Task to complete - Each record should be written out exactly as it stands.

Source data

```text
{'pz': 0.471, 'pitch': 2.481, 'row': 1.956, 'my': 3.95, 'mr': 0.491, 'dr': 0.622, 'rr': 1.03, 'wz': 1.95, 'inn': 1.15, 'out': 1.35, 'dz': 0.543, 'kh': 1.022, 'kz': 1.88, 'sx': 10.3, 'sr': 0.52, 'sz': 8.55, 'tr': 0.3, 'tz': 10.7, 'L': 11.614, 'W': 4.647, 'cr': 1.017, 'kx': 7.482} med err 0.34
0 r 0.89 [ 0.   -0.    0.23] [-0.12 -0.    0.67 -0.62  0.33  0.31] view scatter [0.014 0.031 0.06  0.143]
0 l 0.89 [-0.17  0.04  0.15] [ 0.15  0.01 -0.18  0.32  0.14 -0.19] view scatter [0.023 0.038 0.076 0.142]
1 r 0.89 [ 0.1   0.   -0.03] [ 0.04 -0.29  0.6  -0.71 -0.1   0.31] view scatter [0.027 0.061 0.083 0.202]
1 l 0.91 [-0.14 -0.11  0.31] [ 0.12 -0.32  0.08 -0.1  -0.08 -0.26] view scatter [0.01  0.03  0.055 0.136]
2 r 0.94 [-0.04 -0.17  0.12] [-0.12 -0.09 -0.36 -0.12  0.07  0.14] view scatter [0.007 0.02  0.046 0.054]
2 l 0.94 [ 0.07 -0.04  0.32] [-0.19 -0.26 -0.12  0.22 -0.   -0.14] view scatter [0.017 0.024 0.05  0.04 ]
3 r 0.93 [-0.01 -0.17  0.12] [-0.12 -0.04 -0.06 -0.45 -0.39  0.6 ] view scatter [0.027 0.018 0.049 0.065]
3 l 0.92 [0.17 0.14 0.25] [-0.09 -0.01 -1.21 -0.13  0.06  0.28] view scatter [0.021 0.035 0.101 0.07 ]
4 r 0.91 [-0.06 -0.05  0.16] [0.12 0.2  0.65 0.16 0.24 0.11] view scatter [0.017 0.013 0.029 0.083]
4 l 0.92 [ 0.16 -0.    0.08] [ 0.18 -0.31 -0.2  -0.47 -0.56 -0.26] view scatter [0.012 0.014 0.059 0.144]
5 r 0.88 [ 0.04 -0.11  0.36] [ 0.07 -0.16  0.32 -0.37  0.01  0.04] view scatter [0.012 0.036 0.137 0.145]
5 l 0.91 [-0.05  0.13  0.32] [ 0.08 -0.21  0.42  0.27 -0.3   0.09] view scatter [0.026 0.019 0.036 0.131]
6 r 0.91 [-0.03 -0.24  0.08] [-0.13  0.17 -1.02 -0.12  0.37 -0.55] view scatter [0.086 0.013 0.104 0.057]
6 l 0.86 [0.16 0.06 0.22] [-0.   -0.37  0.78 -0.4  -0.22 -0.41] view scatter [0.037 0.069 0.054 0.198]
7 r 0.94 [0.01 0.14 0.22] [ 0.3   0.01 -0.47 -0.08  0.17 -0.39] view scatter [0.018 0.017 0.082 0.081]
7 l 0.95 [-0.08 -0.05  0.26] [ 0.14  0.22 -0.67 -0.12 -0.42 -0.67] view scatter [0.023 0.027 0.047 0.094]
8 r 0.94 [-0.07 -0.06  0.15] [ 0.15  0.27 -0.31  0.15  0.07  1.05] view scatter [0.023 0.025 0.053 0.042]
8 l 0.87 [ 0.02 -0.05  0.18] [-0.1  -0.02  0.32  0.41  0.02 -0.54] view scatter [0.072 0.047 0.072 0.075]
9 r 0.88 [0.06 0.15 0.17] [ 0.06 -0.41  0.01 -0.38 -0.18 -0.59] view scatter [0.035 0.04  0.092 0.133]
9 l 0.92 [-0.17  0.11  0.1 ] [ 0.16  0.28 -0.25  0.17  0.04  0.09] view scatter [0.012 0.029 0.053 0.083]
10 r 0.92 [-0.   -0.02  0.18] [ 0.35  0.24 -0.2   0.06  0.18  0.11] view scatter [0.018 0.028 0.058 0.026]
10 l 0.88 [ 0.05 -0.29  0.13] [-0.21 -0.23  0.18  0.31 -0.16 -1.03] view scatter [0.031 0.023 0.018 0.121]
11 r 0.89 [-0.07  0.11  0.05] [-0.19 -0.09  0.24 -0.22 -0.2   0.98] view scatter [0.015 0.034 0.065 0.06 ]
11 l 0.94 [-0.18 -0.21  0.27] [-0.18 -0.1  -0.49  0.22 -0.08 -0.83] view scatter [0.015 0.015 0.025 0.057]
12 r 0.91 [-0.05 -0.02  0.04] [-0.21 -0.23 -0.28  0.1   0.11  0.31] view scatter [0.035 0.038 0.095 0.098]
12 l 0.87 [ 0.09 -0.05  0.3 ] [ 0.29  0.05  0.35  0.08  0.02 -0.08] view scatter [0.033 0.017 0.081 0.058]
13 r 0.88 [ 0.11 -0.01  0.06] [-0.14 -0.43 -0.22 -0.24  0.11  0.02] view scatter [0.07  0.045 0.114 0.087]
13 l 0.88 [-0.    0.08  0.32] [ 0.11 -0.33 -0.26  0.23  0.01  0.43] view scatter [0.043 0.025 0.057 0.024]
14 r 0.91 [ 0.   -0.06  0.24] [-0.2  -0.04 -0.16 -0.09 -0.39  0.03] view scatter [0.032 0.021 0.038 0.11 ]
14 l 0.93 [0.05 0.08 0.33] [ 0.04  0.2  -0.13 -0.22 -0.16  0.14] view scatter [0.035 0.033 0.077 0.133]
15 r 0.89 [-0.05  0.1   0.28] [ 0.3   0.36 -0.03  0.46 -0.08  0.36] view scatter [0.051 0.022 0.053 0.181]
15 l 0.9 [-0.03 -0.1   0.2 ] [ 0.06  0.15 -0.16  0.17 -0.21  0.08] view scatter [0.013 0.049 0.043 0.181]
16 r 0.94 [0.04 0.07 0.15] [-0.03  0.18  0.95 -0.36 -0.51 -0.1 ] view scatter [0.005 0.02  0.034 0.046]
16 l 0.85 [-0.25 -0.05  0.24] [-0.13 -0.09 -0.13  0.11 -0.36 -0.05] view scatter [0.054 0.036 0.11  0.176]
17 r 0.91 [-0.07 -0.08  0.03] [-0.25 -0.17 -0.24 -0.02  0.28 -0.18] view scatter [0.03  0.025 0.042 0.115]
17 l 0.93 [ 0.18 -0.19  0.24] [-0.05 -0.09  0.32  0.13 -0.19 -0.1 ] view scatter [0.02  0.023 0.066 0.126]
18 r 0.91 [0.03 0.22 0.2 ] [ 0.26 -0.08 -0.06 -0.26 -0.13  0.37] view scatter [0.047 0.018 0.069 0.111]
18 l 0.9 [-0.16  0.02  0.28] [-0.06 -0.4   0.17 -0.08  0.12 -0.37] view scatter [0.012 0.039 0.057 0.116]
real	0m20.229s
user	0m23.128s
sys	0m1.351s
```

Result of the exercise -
```text
{'pz': 0.471, 'pitch': 2.481, 'row': 1.956, 'my': 3.95, 'mr': 0.491, 'dr': 0.622, 'rr': 1.03, 'wz': 1.95, 'inn': 1.15, 'out': 1.35, 'dz': 0.543, 'kh': 1.022, 'kz': 1.88, 'sx': 10.3, 'sr': 0.52, 'sz': 8.55, 'tr': 0.3, 'tz': 10.7, 'L': 11.614, 'W': 4.647, 'cr': 1.017, 'kx': 7.482} med err 0.34
0 r 0.89 [ 0.   -0.    0.23] [-0.12 -0.    0.67 -0.62  0.33  0.31] view scatter [0.014 0.031 0.06  0.143]
0 l 0.89 [-0.17  0.04  0.15] [ 0.15  0.01 -0.18  0.32  0.14 -0.19] view scatter [0.023 0.038 0.076 0.142]
1 r 0.89 [ 0.1   0.   -0.03] [ 0.04 -0.29  0.6  -0.71 -0.1   0.31] view scatter [0.027 0.061 0.083 0.202]
1 l 0.91 [-0.14 -0.11  0.31] [ 0.12 -0.32  0.08 -0.1  -0.08 -0.26] view scatter [0.01  0.03  0.055 0.136]
2 r 0.94 [-0.04 -0.17  0.12] [-0.12 -0.09 -0.36 -0.12  0.07  0.14] view scatter [0.007 0.02  0.046 0.054]
2 l 0.94 [ 0.07 -0.04  0.32] [-0.19 -0.26 -0.12  0.22 -0.   -0.14] view scatter [0.017 0.024 0.05  0.04 ]
3 r 0.93 [-0.01 -0.17  0.12] [-0.12 -0.04 -0.06 -0.45 -0.39  0.6 ] view scatter [0.027 0.018 0.049 0.065]
3 l 0.92 [0.17 0.14 0.25] [-0.09 -0.01 -1.21 -0.13  0.06  0.28] view scatter [0.021 0.035 0.101 0.07 ]
4 r 0.91 [-0.06 -0.05  0.16] [0.12 0.2  0.65 0.16 0.24 0.11] view scatter [0.017 0.013 0.029 0.083]
4 l 0.92 [ 0.16 -0.    0.08] [ 0.18 -0.31 -0.2  -0.47 -0.56 -0.26] view scatter [0.012 0.014 0.059 0.144]
5 r 0.88 [ 0.04 -0.11  0.36] [ 0.07 -0.16  0.32 -0.37  0.01  0.04] view scatter [0.012 0.036 0.137 0.145]
5 l 0.91 [-0.05  0.13  0.32] [ 0.08 -0.21  0.42  0.27 -0.3   0.09] view scatter [0.026 0.019 0.036 0.131]
6 r 0.91 [-0.03 -0.24  0.08] [-0.13  0.17 -1.02 -0.12  0.37 -0.55] view scatter [0.086 0.013 0.104 0.057]
6 l 0.86 [0.16 0.06 0.22] [-0.   -0.37  0.78 -0.4  -0.22 -0.41] view scatter [0.037 0.069 0.054 0.198]
7 r 0.94 [0.01 0.14 0.22] [ 0.3   0.01 -0.47 -0.08  0.17 -0.39] view scatter [0.018 0.017 0.082 0.081]
7 l 0.95 [-0.08 -0.05  0.26] [ 0.14  0.22 -0.67 -0.12 -0.42 -0.67] view scatter [0.023 0.027 0.047 0.094]
8 r 0.94 [-0.07 -0.06  0.15] [ 0.15  0.27 -0.31  0.15  0.07  1.05] view scatter [0.023 0.025 0.053 0.042]
8 l 0.87 [ 0.02 -0.05  0.18] [-0.1  -0.02  0.32  0.41  0.02 -0.54] view scatter [0.072 0.047 0.072 0.075]
9 r 0.88 [0.06 0.15 0.17] [ 0.06 -0.41  0.01 -0.38 -0.18 -0.59] view scatter [0.035 0.04  0.092 0.133]
9 l 0.92 [-0.17  0.11  0.1 ] [ 0.16  0.28 -0.25  0.17  0.04  0.09] view scatter [0.012 0.029 0.053 0.083]
10 r 0.92 [-0.   -0.02  0.18] [ 0.35  0.24 -0.2   0.06  0.18  0.11] view scatter [0.018 0.028 0.058 0.026]
10 l 0.88 [ 0.05 -0.29  0.13] [-0.21 -0.23  0.18  0.31 -0.16 -1.03] view scatter [0.031 0.023 0.018 0.121]
11 r 0.89 [-0.07  0.11  0.05] [-0.19 -0.09  0.24 -0.22 -0.2   0.98] view scatter [0.015 0.034 0.065 0.06 ]
11 l 0.94 [-0.18 -0.21  0.27] [-0.18 -0.1  -0.49  0.22 -0.08 -0.83] view scatter [0.015 0.015 0.025 0.057]
12 r 0.91 [-0.05 -0.02  0.04] [-0.21 -0.23 -0.28  0.1   0.11  0.31] view scatter [0.035 0.038 0.095 0.098]
12 l 0.87 [ 0.09 -0.05  0.3 ] [ 0.29  0.05  0.35  0.08  0.02 -0.08] view scatter [0.033 0.017 0.081 0.058]
13 r 0.88 [ 0.11 -0.01  0.06] [-0.14 -0.43 -0.22 -0.24  0.11  0.02] view scatter [0.07  0.045 0.114 0.087]
13 l 0.88 [-0.    0.08  0.32] [ 0.11 -0.33 -0.26  0.23  0.01  0.43] view scatter [0.043 0.025 0.057 0.024]
14 r 0.91 [ 0.   -0.06  0.24] [-0.2  -0.04 -0.16 -0.09 -0.39  0.03] view scatter [0.032 0.021 0.038 0.11 ]
14 l 0.93 [0.05 0.08 0.33] [ 0.04  0.2  -0.13 -0.22 -0.16  0.14] view scatter [0.035 0.033 0.077 0.133]
15 r 0.89 [-0.05  0.1   0.28] [ 0.3   0.36 -0.03  0.46 -0.08  0.36] view scatter [0.051 0.022 0.053 0.181]
15 l 0.9 [-0.03 -0.1   0.2 ] [ 0.06  0.15 -0.16  0.17 -0.21  0.08] view scatter [0.013 0.049 0.043 0.181]
16 r 0.94 [0.04 0.07 0.15] [-0.03  0.18  0.95 -0.36 -0.51 -0.1 ] view scatter [0.005 0.02  0.034 0.046]
16 l 0.85 [-0.25 -0.05  0.24] [-0.13 -0.09 -0.13  0.11 -0.36 -0.05] view scatter [0.054 0.036 0.11  0.176]
17 r 0.91 [-0.07 -0.08  0.03] [-0.25 -0.17 -0.24 -0.02  0.28 -0.18] view scatter [0.03  0.025 0.042 0.115]
17 l 0.93 [ 0.18 -0.19  0.24] [-0.05 -0.09  0.32  0.13 -0.19 -0.1 ] view scatter [0.02  0.023 0.066 0.126]
18 r 0.91 [0.03 0.22 0.2 ] [ 0.26 -0.08 -0.06 -0.26 -0.13  0.37] view scatter [0.047 0.018 0.069 0.111]
18 l 0.9 [-0.16  0.02  0.28] [-0.06 -0.4   0.17 -0.08  0.12 -0.37] view scatter [0.012 0.039 0.057 0.116]
real	0m20.229s
user	0m23.128s
sys	0m1.351s
```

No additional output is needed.